There are many features in modern Fortran that are not well supported (or supported at all) by OpenACC and OpenMP directives-based standards. In fact, CUDA doesn't support some of these features either. If you plan to use Modern Fortran in your code, you need to use it as a high-level wrapper only. The actual computation of your code needs to look like flat arrays or easy data structures if you expect to port it to GPUs or KNLs efficiently with directives-based approaches. Also, I've seen many cases where people write functions that define other functions in Fortran. Things like this should not be done. Rather, hoist the nested functions out to the module level.

Threading

Common Blocks, module use, and "save" attribute

The problem with common blocks, "use"ing data from modules, and using the "save" attribute is that each of these lead to data that is default shared between OpenMP threads. The only way to give each thread their own copy of data in any of these modes is to explicitly declare "!$omp threadprivate(var1,var2,...)". The exception to this is when a common block is used, in which case, one can mention "!$omp threadprivate(/common_block_name/)". But this is a tedious and often error-prone thing to do, and it is best if it can be minimized or avoided altogether.

First Touch

Often times, data will be initialized by a single thread or outside a threaded region while the typical accesses to that data are performed in a threaded manner.
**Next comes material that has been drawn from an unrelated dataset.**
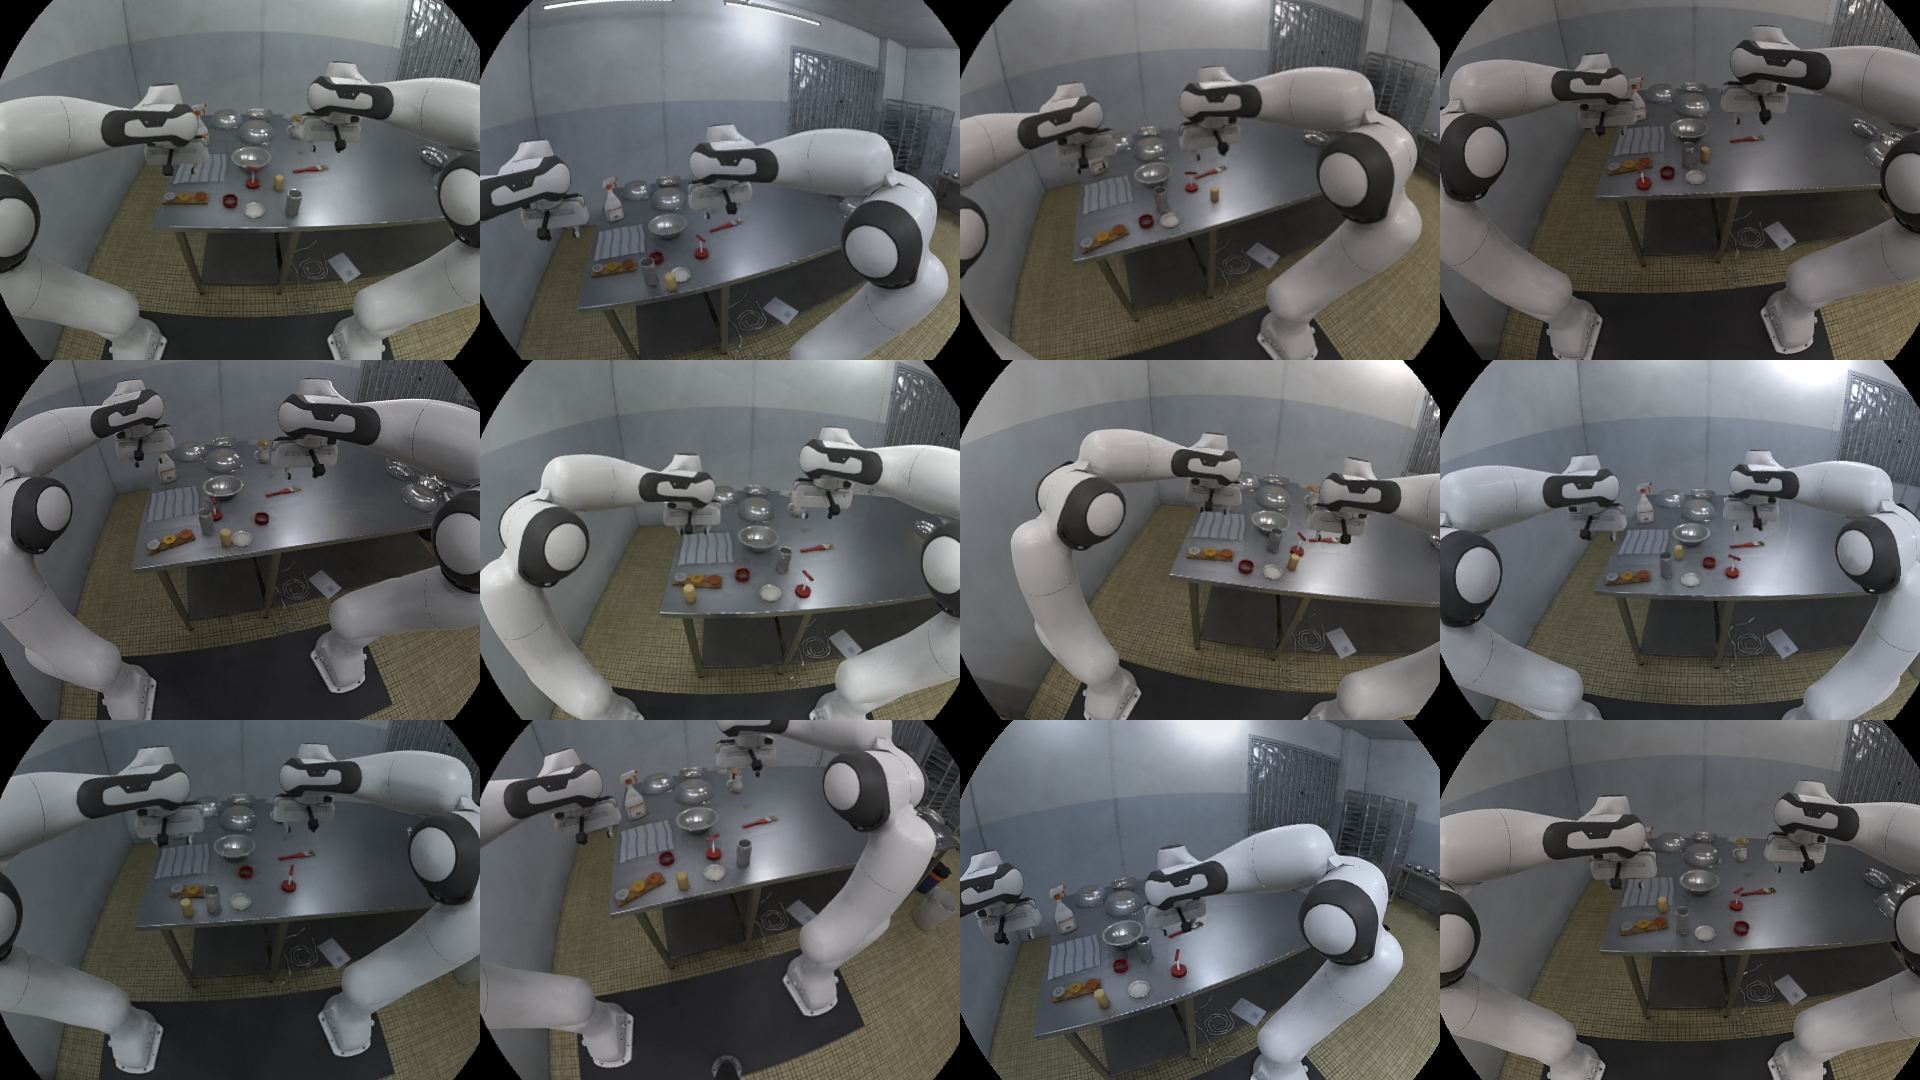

The problem with this is that a data's affinity to a thread (usually a core as well) is typically defined by first touch. You can fix this by initializing your data with the same threads you use for the calculations later.

Other threading recommendations:  

  1. Minimize entrances and exits to parallel regions. OMP_WAIT_POLICY=ACTIVE can get around this, but it's more robust to make parallel regions as long as possible.  A caveat to this recommendation is that placing parallel regions very high in the call stack can create a large memory footprint (replication of temps, etc.) and can obscure the fact that developers are coding within a parallel region, resulting in errors. Using OMP PARALLEL DO around every loop creates too many entry/exits, but placing OMP PARALLEL around the entire time step loop results in large memory use and fragile code development. Somewhere in between these extremes is optimal and requires some experimentation.
  2. Thread over nested loops using the collapse clause or explicit division-mod arithmetic (x86 computes integer division and mod in the same instruction, so this looks more expensive than it is).